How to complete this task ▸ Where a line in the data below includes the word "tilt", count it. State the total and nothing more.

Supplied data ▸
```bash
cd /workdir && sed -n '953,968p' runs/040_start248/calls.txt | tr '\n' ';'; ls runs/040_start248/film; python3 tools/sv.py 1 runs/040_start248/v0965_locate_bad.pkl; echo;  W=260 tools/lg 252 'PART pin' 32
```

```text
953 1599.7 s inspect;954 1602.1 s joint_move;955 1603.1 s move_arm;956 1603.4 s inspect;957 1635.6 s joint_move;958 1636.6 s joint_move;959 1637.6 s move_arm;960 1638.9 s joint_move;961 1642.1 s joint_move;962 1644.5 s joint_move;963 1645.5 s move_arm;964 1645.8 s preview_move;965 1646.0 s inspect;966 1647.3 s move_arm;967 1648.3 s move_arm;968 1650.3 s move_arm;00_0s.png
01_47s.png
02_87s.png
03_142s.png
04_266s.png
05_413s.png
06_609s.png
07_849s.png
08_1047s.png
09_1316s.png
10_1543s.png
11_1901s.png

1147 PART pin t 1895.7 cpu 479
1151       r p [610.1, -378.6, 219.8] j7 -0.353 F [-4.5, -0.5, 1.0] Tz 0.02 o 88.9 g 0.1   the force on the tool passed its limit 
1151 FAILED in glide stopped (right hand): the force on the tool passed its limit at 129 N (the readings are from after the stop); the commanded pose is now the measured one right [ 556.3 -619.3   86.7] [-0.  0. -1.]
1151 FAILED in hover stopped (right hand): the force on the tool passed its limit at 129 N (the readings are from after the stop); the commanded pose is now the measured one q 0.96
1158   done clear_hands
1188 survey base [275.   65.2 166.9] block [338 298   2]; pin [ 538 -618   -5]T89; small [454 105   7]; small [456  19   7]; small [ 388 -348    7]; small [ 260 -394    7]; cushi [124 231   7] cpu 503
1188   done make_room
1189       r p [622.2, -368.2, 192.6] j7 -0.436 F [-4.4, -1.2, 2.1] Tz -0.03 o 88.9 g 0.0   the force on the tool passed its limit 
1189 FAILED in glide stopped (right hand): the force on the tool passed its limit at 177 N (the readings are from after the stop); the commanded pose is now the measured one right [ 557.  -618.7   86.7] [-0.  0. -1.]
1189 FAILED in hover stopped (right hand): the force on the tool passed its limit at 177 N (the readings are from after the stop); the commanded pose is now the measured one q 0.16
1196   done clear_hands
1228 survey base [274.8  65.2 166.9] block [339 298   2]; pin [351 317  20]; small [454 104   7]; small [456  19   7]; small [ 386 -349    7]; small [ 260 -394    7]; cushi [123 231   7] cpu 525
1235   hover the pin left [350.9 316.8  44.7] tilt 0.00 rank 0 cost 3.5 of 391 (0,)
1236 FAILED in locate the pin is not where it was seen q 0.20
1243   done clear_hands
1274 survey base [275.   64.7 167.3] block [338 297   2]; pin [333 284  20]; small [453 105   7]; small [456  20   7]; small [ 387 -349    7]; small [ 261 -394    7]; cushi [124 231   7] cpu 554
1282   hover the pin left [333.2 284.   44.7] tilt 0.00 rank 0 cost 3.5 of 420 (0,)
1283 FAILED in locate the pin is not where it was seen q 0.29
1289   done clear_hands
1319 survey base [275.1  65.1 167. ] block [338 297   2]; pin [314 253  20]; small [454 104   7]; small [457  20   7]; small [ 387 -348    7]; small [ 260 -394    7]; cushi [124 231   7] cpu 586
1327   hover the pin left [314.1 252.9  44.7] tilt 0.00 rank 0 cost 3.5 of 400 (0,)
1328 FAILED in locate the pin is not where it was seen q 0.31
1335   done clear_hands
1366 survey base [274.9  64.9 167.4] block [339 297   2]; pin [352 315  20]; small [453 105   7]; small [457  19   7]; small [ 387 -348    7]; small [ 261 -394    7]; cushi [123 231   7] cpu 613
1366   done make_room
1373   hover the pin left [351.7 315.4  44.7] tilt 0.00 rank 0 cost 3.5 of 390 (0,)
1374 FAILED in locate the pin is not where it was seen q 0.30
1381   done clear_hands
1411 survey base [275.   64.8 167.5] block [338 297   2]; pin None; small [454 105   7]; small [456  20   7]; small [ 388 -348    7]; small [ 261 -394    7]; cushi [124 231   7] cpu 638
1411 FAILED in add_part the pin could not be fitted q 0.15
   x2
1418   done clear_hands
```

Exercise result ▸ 4